本数据聚焦于分析灭弧室耐高温性能对接触器灭弧能力的影响，揭示了灭弧室耐高温与灭弧能力之间的量化关系，为公司（作为生产商）及外部相关方提供了关键的决策依据，具有重要的应用价值。具体体现在以下方面： 1.优化高温工况产品设计：公司可通过分析不同温度条件下灭弧能力的变化规律，针对性选用耐高温材料并优化散热结构，确保产品在持续高温环境下仍能保持优异的灭弧性能和结构稳定性。 2.推动耐高温技术创新：本数据可为高温电气材料领域的研发人员、热力学工程师提供支撑，助力其研究热-电耦合作用机理，开发新型耐高温解决方案，推动灭弧技术向更高温度适应性方向发展。
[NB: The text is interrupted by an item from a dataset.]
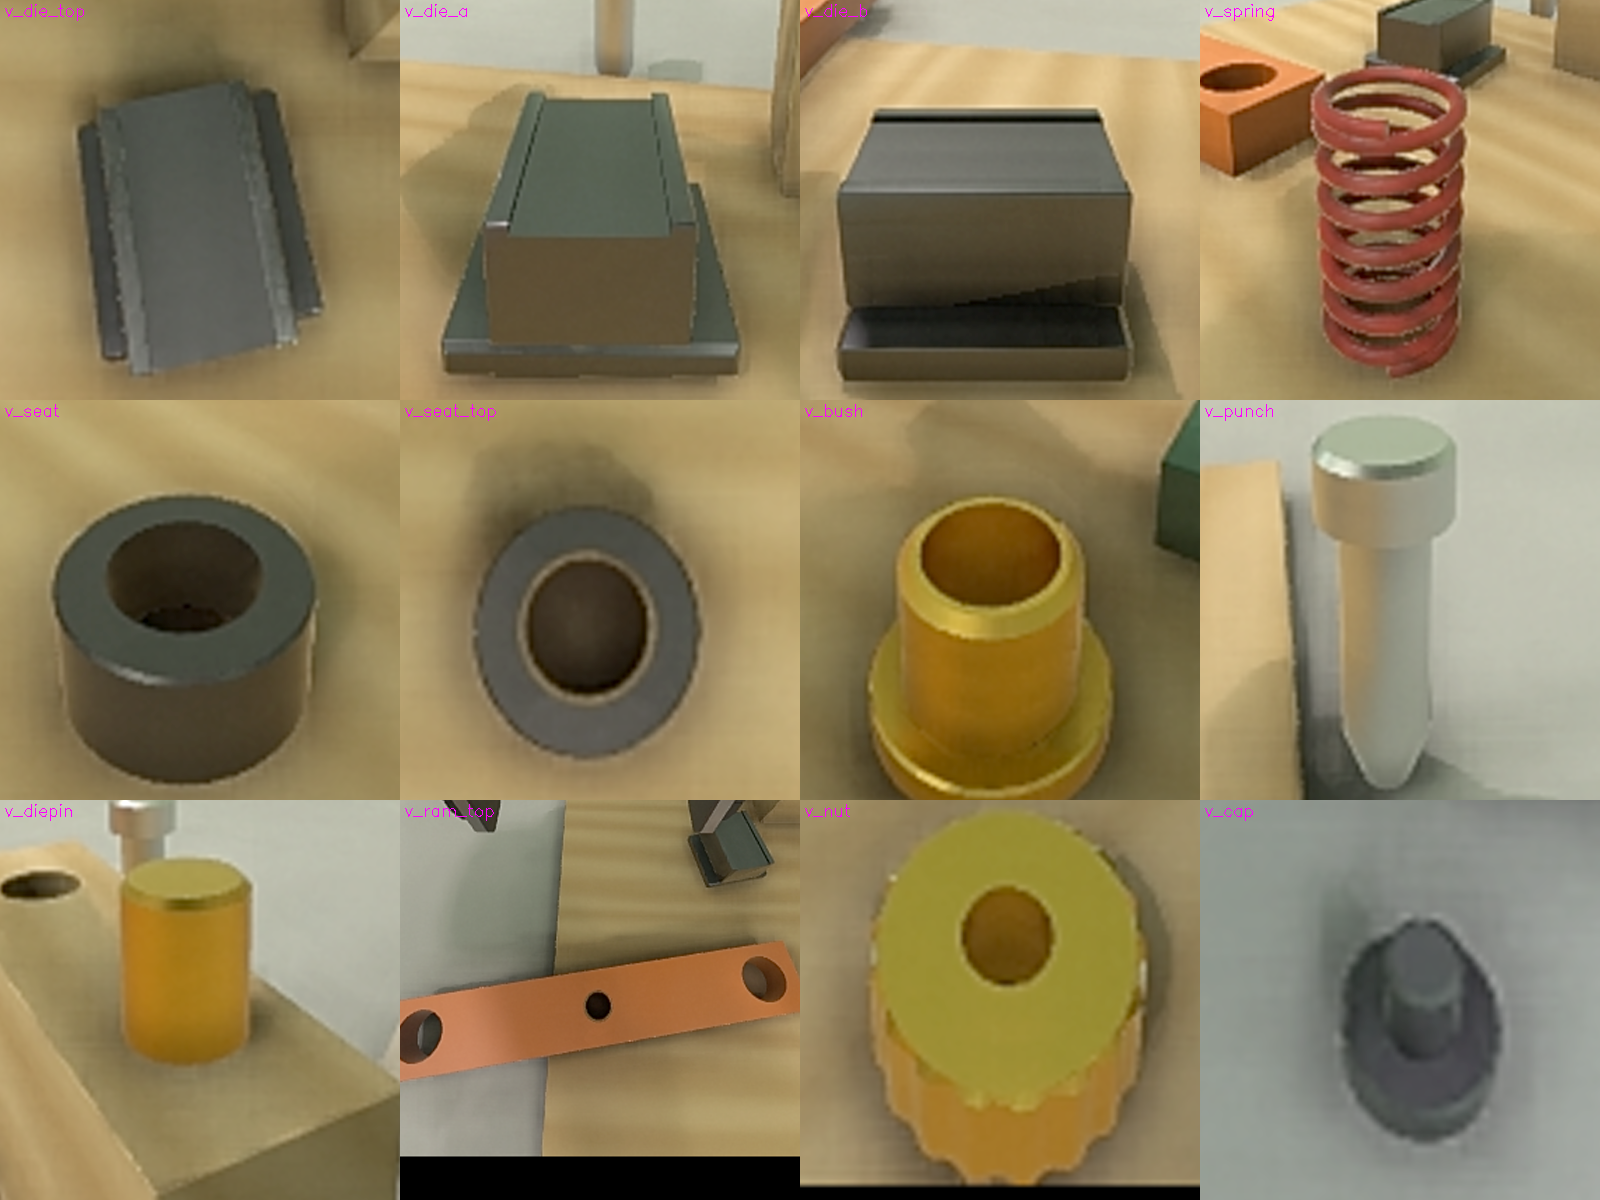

1.数据采集：实时记录不同灭弧室耐高温性能下的接触器灭弧能力测试数据，包括测试样品编号、测试时间、灭弧室耐高温/℃、灭弧时间/s等字段。 2.数据预处理：（1）对采集的数据进行去噪处理，确保数据准确性。（2）将历史采集的数据（包含本次采集）进行聚合，形成数据集X，并针对数据集X中的灭弧时间字段，计算出其平均值。 3.计算线性回归斜率a和截距b:基于数据集X（以灭弧室耐高温为自变量、灭弧时间为因变量），运用SLOPE函数，基于最小二乘法原理确定斜率a，运用INTERCEPT函数确定截距b。斜率a表示单位单位灭弧室耐高温变化对接触器灭弧时间的影响程度，截距b表示基准灭弧室耐高温下接触器的灭弧时间值。 4.结果运用：（1）计算比例系数k：k=|a/灭弧时间平均值|×100%；（2）若k≥10%，则判定为“高影响”，若5%≤k＜10%，则判定为“中影响”，若k＜5%，则判定为“低影响”。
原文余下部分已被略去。